可就在历经洗髓撕扯之苦,皮肉仿佛要被从骨架上生生剥离之时,下坠感戛然而止,取而代之的,是一个温暖的环抱。
鼬猛地睁开被泪水模糊的眼睛,映入眼帘的是近在咫尺的素白衣襟,以及那张他许久未见,此刻闭目垂首的精致面容。
是她。
此刻的松本奈奈神色悲悯,头戴白纱半泷,双臂稳稳地托住鼬那近乎崩散的身躯与灵魂,全然不似记忆中的纤瘦模样。
是奈奈的气息,混着初见时的栀子香味,却又像极母亲当年的味道,曾几何时,他也只是个在母亲怀中撒娇的孩子啊。
滚烫的眼泪彻底决堤,鼬像个在迷雾中终于找到归途,却已伤痕累累的稚嫩孩童,喉咙里溢出压抑到变调的破碎呜咽。
恍惚间仿佛回到遥远的童年,玩闹时摔破膝盖,是母亲蹲下身,将自己温柔地揽进怀里,边拍着后背,边轻揉着伤口。
“鼬,不怕,母亲在。
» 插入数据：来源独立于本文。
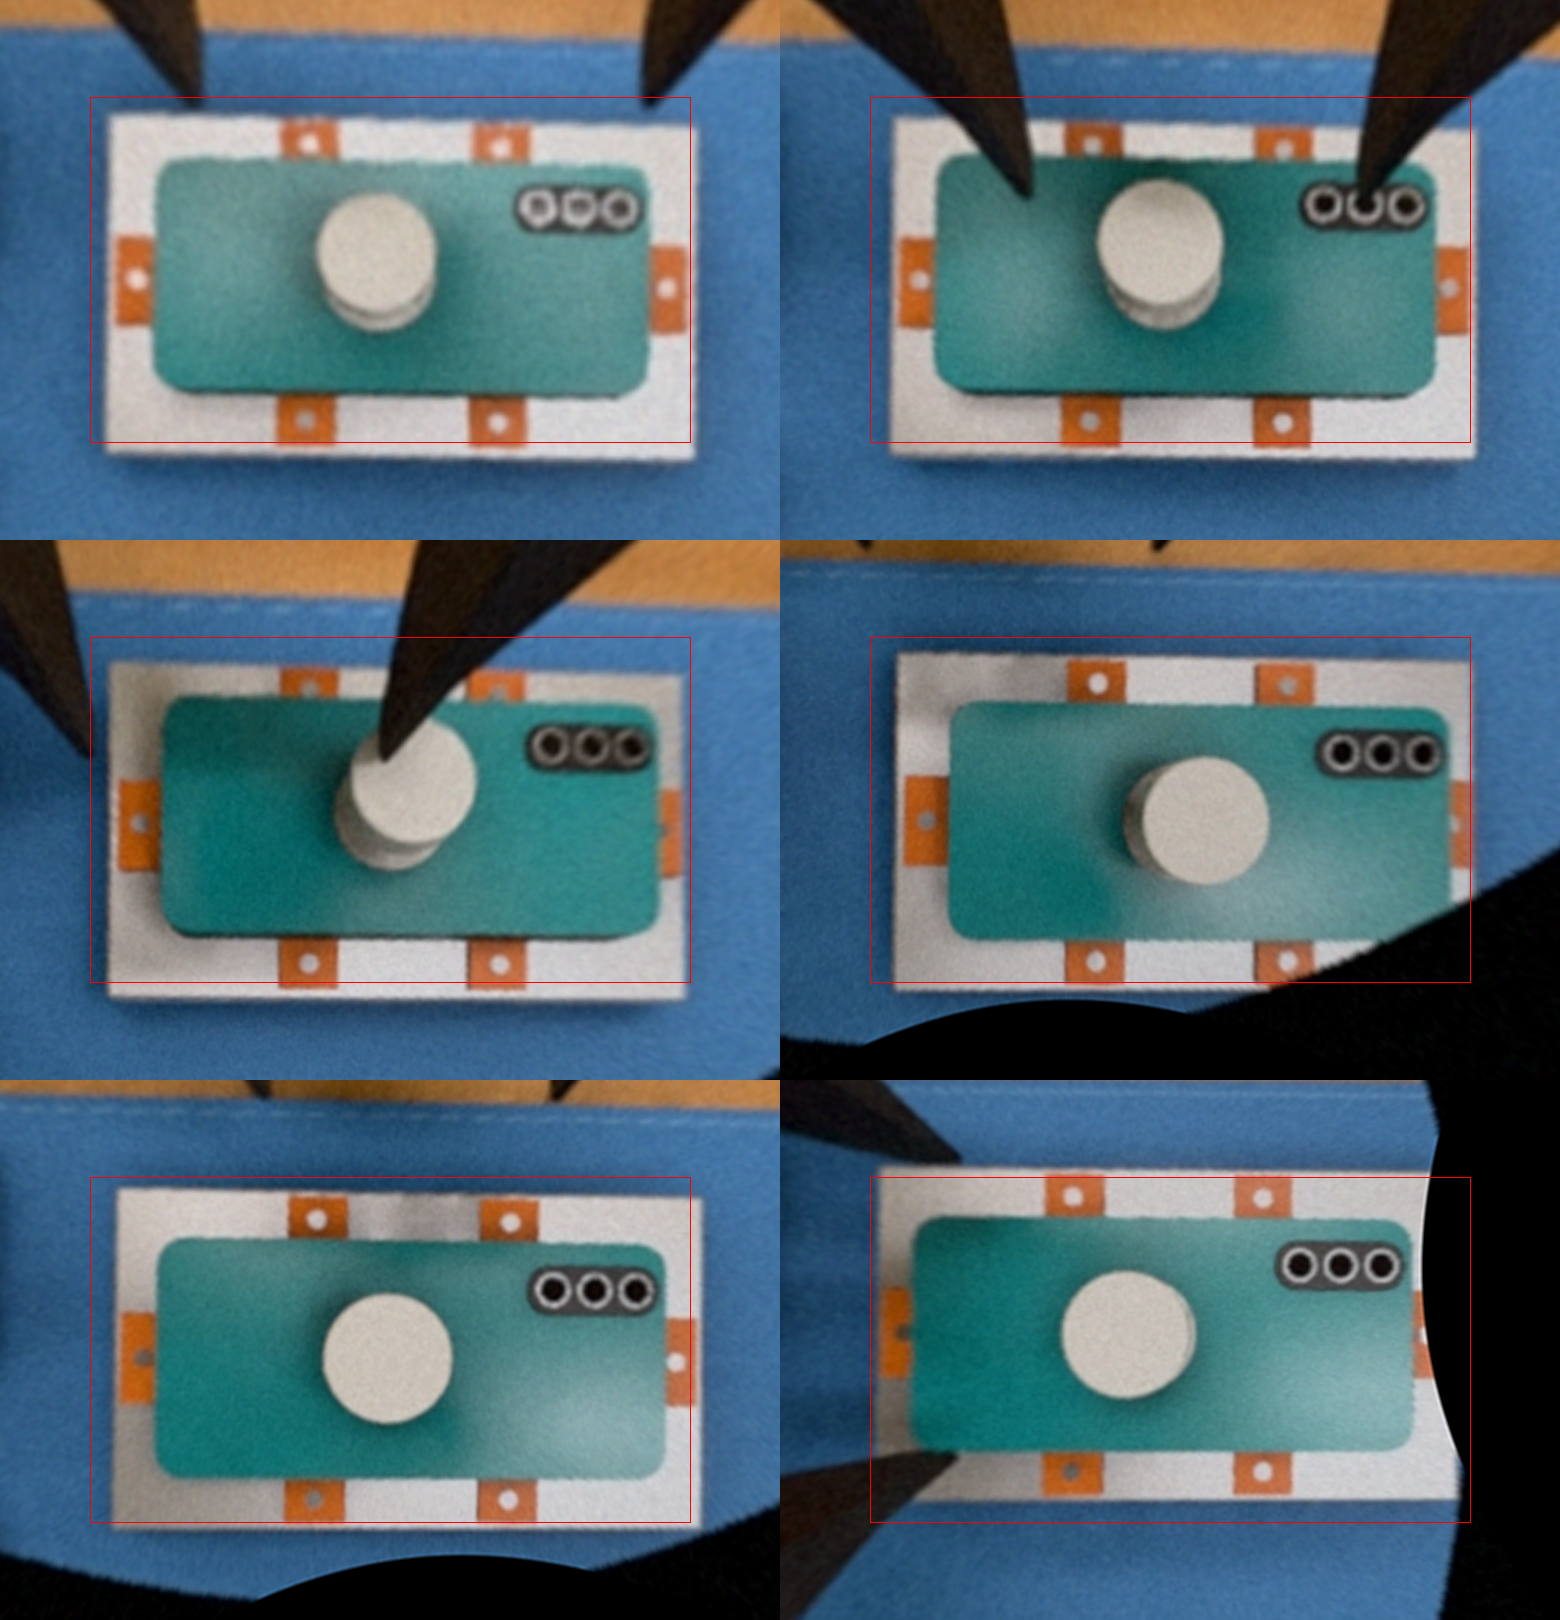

”
宇智波鼬眼含泪水,逐渐分不清眼前之人,到底是妹妹还是母亲,只知这怀抱是他亲手割舍,此生再不配拥有的温柔。
圣母怜子。
悲悯的圣母,怀抱着为世人赎罪而受难的圣子,而此刻闭目垂首的奈奈,怀抱着为守护村子,而背负一切罪孽的兄长。
冷意妄想趁虚而入,奈奈只是一摆手,就把那气息尽数隔绝在外,就像小时候,鼬挡开那些对自己有意见的族人一样。
手掌顺着鼬的脊背,一下下轻拍着,就像母亲当年哄她们睡觉时的频率,怀中人突然轻声哽咽着什么,她耐心的侧耳倾听。
然后,她听到了。
母亲,二字。
她心头猛地揪紧,奈奈知道,鼬指的不是自己,可她还是微微歪着头,将脸颊贴在哥哥的发顶,声音放得柔缓又坚定。
“哥,我在呢。”
她不能替鼬抹去那些鲜血淋漓的过往,但只求这一刻,能让他知道,他不是孤身一人,还有自己会接住他所有的不堪。
盈盈泪水,也从奈奈的眼角悄然滑落,没入衣襟,与鼬滚烫的泪混合在一起,以彼此为岸,从此风雨同舟,岁岁相伴。
现实世界。
奈奈脸色苍白如纸,眼神也空洞虚浮,仿佛灵魂的一部分还滞留在,刚才过于爆发的空间维度中,一时未能完全抽离。
她抚摸着鼬满是伤痕的身躯,大口喘息,为了维持这个结界,同时还要分心为鼬治疗,她的查克拉已然濒临透支边缘。